Lead Hospitality
ESEN

Cuando el Personal no te escucha…

LA IDEA

Llidiar con un empleado que no escucha puede generar una mezcla de frustración e impotencia que afecta no solo su rendimiento, sino también la cohesión del equipo. Como líderes, intentamos comunicar nuestras expectativas de manera clara y constructiva, pero cuando la resistencia persiste, surge una incómoda sensación de estar perdiendo el control. Este post explora el impacto emocional y operativo de estas situaciones, ofreciendo reflexiones sobre cómo gestionar esa frustración y evitar que nos consuma, mientras mantenemos la armonía y excelencia en el servicio.

EN ESTE ANÁLISIS
  • La incomodidad de no ser escuchado
  • ¿Cómo lidiar con la frustración?
  • Lidiar con un empleado que no escucha genera una mezcla de frustración y hasta de impotencia
  • Es un sentimiento que, como líderes en la hospitalidad, no podemos evitar experimentar en algún momento

Lidiar con un empleado que no escucha genera una mezcla de frustración y hasta de impotencia. Es un sentimiento que, como líderes en la hospitalidad, no podemos evitar experimentar en algún momento. A pesar de nuestros esfuerzos por comunicarnos claramente, el empleado parece no estar en sintonía, repitiendo comportamientos que no solo afectan su desempeño, sino que también dañan la cultura del equipo. El problema no es la falta de capacidad; el problema es la resistencia, esa muralla invisible que parece impenetrable, sin importar cuántas veces toquemos la puerta.

Como líderes, esperamos ser escuchados, no por ego, sino porque conocemos el impacto que cada detalle tiene en el éxito global de la operación.
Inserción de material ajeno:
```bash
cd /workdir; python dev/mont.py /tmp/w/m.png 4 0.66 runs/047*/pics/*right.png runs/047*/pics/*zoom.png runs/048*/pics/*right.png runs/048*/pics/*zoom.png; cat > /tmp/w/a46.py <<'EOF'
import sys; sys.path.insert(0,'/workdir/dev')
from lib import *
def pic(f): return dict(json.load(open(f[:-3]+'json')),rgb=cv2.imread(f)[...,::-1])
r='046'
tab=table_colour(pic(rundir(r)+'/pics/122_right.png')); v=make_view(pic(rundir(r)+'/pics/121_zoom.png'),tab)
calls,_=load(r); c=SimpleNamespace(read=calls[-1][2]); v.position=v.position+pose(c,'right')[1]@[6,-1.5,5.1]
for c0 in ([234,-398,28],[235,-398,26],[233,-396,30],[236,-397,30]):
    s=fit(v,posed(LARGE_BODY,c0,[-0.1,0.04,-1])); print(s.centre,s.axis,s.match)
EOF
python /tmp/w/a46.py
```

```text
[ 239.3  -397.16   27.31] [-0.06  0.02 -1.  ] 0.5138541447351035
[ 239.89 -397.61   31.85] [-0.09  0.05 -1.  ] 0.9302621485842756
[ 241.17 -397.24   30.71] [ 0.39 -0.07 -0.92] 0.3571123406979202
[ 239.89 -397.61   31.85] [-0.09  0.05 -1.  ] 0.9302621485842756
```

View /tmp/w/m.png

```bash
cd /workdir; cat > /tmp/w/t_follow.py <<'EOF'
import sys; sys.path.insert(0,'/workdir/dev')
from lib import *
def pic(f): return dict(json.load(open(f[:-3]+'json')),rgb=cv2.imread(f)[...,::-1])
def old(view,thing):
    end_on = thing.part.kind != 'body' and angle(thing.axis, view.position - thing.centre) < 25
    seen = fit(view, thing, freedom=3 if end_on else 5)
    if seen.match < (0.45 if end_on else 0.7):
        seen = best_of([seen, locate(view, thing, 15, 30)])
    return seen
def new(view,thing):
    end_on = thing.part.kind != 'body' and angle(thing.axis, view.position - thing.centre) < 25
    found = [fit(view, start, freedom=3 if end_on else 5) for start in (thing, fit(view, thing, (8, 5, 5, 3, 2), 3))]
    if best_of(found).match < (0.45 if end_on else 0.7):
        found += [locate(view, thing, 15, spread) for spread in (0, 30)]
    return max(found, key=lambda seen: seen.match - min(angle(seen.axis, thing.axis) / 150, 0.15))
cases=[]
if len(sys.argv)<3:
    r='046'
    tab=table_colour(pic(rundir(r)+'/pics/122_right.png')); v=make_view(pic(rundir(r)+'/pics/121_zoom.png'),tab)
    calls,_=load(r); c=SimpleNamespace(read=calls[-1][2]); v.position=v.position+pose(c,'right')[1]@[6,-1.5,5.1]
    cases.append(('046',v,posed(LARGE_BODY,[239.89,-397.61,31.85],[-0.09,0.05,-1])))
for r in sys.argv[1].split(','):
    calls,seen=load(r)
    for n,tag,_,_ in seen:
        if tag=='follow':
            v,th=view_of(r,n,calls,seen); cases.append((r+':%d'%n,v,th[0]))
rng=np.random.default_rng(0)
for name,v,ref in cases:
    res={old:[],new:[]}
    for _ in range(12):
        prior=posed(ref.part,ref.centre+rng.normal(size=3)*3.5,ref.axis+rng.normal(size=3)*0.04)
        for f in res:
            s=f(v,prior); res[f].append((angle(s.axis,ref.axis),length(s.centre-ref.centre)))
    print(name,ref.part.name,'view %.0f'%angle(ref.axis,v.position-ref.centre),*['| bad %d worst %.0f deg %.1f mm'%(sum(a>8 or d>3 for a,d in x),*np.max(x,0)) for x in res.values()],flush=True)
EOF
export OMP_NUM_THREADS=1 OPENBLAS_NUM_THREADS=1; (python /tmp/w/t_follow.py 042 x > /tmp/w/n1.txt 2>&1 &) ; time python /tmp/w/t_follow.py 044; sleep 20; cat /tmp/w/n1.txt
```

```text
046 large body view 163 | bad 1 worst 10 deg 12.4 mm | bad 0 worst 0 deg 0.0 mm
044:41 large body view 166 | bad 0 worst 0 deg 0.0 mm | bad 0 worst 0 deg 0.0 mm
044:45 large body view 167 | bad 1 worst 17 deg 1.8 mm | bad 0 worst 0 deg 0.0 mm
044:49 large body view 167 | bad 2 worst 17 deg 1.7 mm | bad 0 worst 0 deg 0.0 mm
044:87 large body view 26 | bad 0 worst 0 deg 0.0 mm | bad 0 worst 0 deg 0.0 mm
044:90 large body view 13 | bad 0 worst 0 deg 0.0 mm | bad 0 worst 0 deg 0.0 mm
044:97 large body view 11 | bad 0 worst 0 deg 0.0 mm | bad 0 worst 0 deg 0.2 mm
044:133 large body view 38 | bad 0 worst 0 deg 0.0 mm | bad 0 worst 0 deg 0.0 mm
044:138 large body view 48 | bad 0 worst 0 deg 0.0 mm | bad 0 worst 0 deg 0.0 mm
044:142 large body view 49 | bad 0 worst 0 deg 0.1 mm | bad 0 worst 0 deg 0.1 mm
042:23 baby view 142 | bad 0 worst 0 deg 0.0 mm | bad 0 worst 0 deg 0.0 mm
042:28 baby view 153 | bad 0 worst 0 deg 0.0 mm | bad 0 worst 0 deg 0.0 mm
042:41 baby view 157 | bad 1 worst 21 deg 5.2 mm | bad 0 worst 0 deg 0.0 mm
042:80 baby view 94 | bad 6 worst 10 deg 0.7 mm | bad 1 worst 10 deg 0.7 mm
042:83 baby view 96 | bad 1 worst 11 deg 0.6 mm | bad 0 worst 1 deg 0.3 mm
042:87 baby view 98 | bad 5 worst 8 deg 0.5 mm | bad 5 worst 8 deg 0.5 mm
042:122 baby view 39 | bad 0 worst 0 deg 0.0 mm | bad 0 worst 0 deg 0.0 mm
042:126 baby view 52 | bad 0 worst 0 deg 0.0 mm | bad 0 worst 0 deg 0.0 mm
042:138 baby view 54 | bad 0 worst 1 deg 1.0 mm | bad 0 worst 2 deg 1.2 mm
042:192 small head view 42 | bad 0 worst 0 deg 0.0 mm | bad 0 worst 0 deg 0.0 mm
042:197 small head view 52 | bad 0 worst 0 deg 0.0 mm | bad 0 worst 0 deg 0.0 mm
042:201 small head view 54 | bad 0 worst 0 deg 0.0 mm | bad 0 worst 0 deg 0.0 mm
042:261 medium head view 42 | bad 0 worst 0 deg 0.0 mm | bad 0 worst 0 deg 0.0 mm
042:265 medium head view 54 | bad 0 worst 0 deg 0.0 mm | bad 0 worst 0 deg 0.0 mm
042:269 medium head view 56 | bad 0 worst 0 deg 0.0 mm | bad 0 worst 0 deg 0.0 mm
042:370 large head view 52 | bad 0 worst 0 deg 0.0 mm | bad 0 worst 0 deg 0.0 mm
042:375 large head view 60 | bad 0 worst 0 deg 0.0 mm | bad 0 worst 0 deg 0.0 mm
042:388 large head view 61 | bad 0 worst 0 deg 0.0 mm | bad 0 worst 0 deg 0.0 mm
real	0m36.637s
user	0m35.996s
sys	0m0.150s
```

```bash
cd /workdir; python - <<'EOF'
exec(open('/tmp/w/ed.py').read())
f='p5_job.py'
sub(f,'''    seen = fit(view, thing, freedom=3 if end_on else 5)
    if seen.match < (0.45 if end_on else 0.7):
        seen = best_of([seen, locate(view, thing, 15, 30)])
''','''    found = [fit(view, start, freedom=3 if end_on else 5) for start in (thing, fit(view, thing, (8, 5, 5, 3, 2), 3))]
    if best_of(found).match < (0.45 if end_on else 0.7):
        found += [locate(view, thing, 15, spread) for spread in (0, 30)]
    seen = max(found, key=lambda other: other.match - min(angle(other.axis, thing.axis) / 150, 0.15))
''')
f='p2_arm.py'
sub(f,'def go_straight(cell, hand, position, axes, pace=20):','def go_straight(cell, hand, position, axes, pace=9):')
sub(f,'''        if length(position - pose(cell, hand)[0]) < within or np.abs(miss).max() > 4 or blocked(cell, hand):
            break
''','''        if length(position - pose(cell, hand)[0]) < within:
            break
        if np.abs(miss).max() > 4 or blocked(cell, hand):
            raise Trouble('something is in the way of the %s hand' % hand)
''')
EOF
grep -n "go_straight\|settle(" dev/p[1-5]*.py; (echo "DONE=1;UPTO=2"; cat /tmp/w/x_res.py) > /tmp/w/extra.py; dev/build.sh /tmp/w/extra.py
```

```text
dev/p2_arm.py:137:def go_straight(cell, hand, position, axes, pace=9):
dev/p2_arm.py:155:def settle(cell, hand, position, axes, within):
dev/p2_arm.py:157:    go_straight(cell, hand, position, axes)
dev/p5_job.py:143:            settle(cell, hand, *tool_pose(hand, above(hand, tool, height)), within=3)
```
Nos esforzamos por transmitir nuestras expectativas, por corregir con paciencia y por guiar con un enfoque que, muchas veces, busca el bienestar del equipo y la calidad del servicio. Pero cuando esos esfuerzos caen en oídos sordos, la frustración crece. Y es una frustración diferente a la habitual. Es una que viene acompañada de esa sensación de no tener control sobre una situación que, en teoría, deberíamos poder manejar.

La pregunta que más resuena en estos momentos es: ¿Por qué no me escucha?. Quizás te encuentres repitiendo ese cuestionamiento internamente una y otra vez. Cada vez que el mismo error ocurre, o cuando el equipo se ve afectado porque un miembro no está alineado, esa pregunta retumba. Y con ella, surge un torrente de emociones: desgaste, irritación e incluso desesperanza. Porque si hay algo que puede agotar más rápido a un líder, es la percepción de estar remando en solitario, intentando llevar a todos en la misma dirección, pero con un tripulante que insiste en remar hacia atrás.